Open Tortar opened 3 weeks ago
I don't think this is especially surprising. Memory locality matters a lot for performance.
But can at least x:1:y
be as fast as x:y
? I actually found that some threaded code was slower than single threaded code because ChunkSplitters.jl
produced the range with the step. But probably this can be improved also from the ChunkSplitters.jl
side
I think it is better there
Looks like the majority of the time is spent in https://github.com/JuliaDynamics/StreamSampling.jl/blob/1d56ec85c2842bba1f800feb48ab978d6db8eb6c/src/SortedSamplingMulti.jl#L46 called from https://github.com/JuliaDynamics/StreamSampling.jl/blob/1d56ec85c2842bba1f800feb48ab978d6db8eb6c/src/SortedSamplingMulti.jl#L23.
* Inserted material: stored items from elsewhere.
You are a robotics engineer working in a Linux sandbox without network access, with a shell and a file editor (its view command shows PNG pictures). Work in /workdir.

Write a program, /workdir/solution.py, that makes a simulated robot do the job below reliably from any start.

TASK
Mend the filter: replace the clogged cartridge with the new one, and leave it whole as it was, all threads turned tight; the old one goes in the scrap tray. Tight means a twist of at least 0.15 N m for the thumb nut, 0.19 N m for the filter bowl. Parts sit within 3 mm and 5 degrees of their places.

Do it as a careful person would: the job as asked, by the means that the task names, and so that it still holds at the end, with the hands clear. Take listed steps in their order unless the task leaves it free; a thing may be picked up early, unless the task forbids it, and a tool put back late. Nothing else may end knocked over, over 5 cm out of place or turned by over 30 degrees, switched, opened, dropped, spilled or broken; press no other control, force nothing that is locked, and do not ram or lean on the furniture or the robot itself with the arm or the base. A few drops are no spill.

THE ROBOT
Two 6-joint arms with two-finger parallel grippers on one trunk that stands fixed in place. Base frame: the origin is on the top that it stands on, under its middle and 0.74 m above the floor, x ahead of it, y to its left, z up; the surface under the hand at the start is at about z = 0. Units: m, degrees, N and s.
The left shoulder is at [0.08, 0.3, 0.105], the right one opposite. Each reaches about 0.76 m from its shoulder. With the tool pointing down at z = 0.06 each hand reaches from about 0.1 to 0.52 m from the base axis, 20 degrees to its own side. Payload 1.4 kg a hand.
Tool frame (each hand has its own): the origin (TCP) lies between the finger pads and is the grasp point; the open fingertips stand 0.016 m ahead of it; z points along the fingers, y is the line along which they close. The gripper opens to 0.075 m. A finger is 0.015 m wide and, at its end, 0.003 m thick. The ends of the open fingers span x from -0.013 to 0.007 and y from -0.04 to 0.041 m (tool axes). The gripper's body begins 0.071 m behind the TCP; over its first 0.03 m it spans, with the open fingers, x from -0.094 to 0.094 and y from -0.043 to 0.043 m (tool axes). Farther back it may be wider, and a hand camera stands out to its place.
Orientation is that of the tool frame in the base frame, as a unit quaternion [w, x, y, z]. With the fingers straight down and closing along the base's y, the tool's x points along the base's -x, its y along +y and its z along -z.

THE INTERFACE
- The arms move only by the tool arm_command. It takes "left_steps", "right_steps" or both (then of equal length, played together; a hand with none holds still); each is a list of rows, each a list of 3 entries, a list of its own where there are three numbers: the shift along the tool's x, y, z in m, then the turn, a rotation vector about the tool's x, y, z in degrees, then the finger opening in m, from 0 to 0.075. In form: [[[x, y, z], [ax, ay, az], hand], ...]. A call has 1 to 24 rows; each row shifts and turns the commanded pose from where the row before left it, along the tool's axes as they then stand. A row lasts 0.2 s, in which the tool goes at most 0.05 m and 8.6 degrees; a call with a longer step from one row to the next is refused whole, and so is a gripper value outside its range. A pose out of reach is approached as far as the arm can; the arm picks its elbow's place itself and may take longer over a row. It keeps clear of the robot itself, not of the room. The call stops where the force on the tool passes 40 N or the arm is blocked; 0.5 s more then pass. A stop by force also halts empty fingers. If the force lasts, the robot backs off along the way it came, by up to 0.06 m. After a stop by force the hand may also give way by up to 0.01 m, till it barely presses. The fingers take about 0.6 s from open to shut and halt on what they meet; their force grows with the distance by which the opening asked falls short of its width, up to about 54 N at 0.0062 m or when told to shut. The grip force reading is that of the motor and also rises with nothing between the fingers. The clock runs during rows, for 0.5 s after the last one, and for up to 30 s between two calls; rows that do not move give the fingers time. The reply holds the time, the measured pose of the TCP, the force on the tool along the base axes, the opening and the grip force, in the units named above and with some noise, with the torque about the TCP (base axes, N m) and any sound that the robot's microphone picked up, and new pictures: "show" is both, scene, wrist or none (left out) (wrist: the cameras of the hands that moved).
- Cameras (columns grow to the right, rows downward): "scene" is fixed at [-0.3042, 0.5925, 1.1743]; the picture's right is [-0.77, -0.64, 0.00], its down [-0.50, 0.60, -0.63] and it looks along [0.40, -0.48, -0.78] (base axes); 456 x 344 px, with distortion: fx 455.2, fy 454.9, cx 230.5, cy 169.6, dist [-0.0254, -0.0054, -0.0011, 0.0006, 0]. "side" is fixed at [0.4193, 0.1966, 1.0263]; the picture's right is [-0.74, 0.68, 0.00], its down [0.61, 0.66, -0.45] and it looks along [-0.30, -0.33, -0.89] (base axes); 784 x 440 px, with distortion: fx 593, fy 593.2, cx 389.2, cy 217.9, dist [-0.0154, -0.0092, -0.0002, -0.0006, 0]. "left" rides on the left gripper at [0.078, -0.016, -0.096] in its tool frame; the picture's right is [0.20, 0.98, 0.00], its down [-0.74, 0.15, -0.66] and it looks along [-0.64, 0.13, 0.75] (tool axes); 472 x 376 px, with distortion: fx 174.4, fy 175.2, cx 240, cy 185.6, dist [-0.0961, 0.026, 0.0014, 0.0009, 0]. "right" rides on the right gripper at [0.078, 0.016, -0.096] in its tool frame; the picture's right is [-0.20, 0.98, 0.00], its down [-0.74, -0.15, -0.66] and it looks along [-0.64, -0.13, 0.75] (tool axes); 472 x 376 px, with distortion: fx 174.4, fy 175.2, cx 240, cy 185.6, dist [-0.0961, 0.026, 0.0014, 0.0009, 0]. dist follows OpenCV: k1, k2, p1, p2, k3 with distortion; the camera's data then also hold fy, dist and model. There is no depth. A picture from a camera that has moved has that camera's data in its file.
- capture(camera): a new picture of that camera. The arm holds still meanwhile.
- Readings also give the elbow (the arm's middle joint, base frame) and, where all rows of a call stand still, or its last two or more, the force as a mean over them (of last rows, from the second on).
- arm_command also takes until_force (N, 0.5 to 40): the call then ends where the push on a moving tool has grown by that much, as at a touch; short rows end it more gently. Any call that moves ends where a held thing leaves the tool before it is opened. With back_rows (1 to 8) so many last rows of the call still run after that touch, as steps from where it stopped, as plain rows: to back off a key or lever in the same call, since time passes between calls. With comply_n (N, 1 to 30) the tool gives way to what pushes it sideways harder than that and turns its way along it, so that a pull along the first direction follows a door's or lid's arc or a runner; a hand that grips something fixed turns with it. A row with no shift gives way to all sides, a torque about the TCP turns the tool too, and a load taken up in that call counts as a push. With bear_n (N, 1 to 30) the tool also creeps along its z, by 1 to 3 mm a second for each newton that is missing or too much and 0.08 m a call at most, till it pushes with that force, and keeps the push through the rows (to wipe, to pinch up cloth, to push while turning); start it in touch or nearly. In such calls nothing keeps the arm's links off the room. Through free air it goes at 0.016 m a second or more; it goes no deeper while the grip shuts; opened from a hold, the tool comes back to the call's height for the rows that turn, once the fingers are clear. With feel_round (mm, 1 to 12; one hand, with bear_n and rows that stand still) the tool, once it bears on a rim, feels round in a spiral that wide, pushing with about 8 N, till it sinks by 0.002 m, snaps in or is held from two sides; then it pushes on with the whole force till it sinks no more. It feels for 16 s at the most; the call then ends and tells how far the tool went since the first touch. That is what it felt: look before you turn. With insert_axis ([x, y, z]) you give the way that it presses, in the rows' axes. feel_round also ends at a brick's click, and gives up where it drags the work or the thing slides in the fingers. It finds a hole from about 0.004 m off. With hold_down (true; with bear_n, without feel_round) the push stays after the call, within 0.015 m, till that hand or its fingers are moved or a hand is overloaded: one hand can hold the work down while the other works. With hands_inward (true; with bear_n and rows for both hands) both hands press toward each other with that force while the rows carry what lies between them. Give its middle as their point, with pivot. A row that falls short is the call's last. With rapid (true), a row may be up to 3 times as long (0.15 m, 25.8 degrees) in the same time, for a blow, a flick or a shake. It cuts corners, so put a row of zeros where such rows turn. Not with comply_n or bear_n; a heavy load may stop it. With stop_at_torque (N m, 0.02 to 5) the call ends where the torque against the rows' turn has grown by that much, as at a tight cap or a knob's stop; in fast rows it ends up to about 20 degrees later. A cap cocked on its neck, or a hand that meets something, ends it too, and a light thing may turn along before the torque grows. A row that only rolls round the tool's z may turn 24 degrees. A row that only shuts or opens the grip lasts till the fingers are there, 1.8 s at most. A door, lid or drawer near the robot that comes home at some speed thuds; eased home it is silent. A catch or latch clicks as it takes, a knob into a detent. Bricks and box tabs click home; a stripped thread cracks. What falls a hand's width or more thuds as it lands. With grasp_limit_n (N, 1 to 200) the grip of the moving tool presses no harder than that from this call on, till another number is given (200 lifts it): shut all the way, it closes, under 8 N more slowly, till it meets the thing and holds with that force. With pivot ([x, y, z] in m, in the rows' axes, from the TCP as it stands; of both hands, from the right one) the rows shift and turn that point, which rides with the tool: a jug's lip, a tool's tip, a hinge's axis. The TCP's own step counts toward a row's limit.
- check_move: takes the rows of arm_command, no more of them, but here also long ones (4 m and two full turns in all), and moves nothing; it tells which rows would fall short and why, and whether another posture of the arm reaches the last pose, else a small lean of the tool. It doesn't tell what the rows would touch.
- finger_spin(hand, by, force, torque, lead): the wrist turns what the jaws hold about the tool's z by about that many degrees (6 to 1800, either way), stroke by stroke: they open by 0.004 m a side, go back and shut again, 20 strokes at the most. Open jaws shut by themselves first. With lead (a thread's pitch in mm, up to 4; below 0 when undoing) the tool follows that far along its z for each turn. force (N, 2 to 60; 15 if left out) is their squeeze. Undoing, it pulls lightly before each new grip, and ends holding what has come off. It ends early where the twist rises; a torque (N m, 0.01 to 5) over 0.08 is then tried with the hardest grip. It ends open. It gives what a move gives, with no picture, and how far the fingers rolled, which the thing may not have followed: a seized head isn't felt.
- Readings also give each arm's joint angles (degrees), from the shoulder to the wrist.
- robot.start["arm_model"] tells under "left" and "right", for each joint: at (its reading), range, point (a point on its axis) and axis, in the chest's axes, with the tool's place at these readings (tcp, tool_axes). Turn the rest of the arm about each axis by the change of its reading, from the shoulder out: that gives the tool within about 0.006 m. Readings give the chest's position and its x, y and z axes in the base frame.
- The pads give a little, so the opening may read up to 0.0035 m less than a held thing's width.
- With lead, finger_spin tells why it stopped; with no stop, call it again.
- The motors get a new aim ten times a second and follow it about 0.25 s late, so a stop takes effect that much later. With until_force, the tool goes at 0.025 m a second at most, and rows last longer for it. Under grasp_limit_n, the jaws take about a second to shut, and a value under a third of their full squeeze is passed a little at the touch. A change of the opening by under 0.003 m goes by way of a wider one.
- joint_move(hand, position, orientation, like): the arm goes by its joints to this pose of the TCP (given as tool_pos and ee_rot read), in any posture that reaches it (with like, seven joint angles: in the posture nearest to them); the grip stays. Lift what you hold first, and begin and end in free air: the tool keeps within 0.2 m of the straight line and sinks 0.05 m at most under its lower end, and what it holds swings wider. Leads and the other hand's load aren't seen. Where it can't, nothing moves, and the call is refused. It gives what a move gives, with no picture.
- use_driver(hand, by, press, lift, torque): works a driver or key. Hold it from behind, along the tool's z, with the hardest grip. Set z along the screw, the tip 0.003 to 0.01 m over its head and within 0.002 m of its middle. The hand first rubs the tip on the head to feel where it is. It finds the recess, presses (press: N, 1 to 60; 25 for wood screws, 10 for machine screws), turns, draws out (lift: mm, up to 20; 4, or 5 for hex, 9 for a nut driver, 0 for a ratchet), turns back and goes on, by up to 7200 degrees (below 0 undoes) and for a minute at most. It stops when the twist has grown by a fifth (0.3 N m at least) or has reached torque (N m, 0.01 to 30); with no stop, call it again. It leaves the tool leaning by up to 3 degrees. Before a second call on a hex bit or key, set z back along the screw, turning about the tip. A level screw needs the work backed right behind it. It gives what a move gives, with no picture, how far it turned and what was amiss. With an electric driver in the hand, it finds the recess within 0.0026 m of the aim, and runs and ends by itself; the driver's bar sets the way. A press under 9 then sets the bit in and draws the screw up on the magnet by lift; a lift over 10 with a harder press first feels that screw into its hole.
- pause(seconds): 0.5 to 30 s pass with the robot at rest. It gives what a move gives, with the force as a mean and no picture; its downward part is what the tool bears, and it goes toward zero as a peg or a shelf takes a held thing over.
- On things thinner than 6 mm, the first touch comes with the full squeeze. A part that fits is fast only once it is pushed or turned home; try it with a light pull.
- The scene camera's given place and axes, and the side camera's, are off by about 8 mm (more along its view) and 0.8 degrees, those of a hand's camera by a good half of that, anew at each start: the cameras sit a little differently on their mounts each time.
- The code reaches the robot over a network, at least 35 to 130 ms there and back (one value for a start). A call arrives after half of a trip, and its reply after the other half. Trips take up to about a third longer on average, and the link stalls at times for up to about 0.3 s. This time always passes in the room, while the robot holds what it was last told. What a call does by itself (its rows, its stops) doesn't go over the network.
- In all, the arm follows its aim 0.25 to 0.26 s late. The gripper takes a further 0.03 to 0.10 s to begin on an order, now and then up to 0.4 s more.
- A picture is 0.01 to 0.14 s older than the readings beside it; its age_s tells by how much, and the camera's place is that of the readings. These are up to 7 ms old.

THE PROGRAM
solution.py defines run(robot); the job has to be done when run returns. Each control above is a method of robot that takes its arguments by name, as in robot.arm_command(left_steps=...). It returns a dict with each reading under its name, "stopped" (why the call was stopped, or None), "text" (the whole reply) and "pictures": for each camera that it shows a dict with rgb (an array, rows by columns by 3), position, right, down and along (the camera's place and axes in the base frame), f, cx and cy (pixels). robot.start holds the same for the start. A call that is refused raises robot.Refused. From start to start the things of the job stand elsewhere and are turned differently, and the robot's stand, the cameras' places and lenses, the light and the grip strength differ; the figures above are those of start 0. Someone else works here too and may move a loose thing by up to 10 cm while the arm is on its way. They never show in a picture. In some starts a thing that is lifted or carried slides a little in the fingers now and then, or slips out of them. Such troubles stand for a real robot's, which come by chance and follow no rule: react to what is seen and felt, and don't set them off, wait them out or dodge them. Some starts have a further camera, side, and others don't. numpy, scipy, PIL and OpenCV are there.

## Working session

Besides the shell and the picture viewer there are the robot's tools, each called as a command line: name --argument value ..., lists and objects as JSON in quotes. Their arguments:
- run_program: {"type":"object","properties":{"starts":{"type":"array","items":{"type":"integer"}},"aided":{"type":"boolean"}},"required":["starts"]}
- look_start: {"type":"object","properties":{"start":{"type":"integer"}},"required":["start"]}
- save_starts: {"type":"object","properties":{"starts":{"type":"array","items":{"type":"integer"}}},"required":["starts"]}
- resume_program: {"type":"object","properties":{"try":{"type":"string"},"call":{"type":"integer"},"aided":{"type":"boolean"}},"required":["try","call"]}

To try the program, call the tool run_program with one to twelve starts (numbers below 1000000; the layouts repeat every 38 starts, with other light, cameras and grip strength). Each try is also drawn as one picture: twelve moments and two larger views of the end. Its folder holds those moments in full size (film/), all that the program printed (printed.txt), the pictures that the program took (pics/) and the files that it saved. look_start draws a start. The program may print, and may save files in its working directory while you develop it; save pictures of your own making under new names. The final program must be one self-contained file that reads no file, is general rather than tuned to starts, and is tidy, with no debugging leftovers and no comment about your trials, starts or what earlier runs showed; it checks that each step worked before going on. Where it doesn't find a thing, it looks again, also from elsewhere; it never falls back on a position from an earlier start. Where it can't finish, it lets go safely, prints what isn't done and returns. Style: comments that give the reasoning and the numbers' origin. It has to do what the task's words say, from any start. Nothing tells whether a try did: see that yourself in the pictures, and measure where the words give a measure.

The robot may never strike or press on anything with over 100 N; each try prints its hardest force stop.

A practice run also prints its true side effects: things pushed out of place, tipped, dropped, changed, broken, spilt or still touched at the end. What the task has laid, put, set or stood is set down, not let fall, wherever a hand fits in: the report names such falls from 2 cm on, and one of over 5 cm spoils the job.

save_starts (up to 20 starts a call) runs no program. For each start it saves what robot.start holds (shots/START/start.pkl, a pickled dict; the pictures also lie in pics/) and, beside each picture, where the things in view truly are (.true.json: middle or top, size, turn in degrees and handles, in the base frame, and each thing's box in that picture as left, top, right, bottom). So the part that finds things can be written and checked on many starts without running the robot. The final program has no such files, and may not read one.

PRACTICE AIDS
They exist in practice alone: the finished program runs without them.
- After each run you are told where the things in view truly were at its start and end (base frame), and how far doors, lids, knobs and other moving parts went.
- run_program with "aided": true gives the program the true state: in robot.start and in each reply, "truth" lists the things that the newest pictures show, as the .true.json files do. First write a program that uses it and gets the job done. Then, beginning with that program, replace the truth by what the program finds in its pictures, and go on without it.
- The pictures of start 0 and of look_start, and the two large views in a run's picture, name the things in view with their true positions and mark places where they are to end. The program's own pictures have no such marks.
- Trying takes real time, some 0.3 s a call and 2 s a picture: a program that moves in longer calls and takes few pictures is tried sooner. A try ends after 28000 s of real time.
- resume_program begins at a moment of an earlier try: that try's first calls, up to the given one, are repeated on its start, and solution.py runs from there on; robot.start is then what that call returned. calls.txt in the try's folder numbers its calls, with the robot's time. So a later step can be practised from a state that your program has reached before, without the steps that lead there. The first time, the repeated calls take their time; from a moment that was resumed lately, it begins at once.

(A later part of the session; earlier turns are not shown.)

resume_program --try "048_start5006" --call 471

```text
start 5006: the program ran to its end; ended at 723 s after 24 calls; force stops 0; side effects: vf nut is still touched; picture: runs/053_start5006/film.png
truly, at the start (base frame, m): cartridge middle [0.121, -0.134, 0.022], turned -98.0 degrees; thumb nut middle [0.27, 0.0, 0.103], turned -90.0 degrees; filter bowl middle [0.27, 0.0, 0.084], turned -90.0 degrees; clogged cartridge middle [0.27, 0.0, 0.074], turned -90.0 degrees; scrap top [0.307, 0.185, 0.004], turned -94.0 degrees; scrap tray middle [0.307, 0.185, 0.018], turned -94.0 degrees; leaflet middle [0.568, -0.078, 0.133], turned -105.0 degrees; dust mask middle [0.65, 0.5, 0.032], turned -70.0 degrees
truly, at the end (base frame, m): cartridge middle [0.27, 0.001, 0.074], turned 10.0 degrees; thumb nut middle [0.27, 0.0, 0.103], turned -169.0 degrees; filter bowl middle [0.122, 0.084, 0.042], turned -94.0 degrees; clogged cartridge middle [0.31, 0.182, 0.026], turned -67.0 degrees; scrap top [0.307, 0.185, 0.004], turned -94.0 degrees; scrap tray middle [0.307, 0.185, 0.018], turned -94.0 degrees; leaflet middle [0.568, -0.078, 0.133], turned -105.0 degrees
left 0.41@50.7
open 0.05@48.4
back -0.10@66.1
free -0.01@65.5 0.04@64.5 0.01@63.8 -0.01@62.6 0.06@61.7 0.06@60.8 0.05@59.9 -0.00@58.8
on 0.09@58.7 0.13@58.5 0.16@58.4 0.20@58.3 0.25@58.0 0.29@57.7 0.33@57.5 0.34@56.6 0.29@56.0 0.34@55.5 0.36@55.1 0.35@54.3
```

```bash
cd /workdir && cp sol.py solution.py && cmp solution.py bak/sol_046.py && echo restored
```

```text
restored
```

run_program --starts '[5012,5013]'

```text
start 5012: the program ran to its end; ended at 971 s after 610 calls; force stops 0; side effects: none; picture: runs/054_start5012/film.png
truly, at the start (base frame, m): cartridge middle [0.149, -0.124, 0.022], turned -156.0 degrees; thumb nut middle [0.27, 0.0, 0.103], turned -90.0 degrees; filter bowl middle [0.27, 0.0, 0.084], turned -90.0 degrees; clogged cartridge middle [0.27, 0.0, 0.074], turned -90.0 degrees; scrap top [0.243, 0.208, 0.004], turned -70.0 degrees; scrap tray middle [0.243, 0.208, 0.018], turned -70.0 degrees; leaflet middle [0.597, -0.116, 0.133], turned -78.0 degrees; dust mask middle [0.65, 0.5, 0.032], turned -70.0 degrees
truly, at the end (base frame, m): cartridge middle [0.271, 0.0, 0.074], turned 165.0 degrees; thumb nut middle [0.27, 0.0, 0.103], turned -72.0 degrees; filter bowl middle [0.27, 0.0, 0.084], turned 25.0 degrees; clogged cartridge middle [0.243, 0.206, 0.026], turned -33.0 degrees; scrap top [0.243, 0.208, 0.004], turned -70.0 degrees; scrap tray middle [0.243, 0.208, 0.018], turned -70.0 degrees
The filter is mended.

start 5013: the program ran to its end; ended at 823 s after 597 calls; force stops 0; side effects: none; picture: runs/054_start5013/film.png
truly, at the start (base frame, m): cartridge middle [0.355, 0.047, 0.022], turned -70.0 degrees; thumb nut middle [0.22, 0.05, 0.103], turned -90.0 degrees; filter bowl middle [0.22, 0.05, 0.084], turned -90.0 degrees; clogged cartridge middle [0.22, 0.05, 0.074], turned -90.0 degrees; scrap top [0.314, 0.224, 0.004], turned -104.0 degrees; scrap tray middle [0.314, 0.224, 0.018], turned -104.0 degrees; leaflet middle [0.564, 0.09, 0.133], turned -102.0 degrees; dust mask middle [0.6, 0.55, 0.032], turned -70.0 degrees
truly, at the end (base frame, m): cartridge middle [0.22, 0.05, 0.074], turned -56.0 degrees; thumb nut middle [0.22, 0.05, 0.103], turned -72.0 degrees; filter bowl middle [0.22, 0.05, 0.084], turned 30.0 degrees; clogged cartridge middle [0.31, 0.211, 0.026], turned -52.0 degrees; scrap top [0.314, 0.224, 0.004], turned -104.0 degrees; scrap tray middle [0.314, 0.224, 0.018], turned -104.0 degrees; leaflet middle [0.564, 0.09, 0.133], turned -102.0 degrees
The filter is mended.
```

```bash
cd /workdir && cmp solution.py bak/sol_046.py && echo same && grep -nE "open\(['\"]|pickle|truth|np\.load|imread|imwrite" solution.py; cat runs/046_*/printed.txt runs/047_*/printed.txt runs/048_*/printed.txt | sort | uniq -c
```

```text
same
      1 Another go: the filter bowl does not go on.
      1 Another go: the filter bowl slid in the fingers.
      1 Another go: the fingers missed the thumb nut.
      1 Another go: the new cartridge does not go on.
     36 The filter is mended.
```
Using the step range seems to be slower due to checkbounds
being much slower due to length
being slow, https://github.com/JuliaLang/julia/blob/48d4fd48430af58502699fdf3504b90589df3852/base/range.jl#L782
The performance difference is also present on nightly.
Adding a fast path for a step range with a step of 1 in length
triples the speed for me but it's still not as fast as a UnitRange
(10ms vs 2ms). Not sure much else can be done on the Julia side. I suspect the code in StreamSampling could be made faster to avoid this issue.
EDIT: If length
could inline (I don't think adding @inline
would work as then wherever length
is called would just fail to inline) I think we would see more comparable performance. Right now it doesn't because the inliner counts the cost of the div
in each of the branches separately. That seems odd to me but I presume it's intentional.
Perhaps deduplicating the div
from the last two branches could help.
Something like
D = typeof(diff)
a = if s isa Unsigned || -1 <= s <= 1 || s == -s
div(diff, s) % D
else
let b = (s < 0) ? (unsigned(-diff), -s) : (unsigned(diff), s)
div(b...) % D
end
end
Does the performance improve if the step size is chosen to be static(1)
using Static.jl
?
Using static(1)
for the step helps a lot, now I get 3.5ms compared to 2ms for view_a.
Changing the inliner to only count the most expensive branch didn't seem to make any difference.
EDIT: Changing the inliner (https://github.com/Zentrik/julia/commit/ce3e033f62099adeb2d0b784154b610fca215df0) and adding a fast path to length
completely fixes the problem.
MWE:
This depends on package code, but internally nothing changes if one passes a view or a vector. Indeed when the step in the view is not provided the slowdown is much less pronounced and maybe expected. But it seems strange to me that instead a view with a provided step gives a 10x slowdown.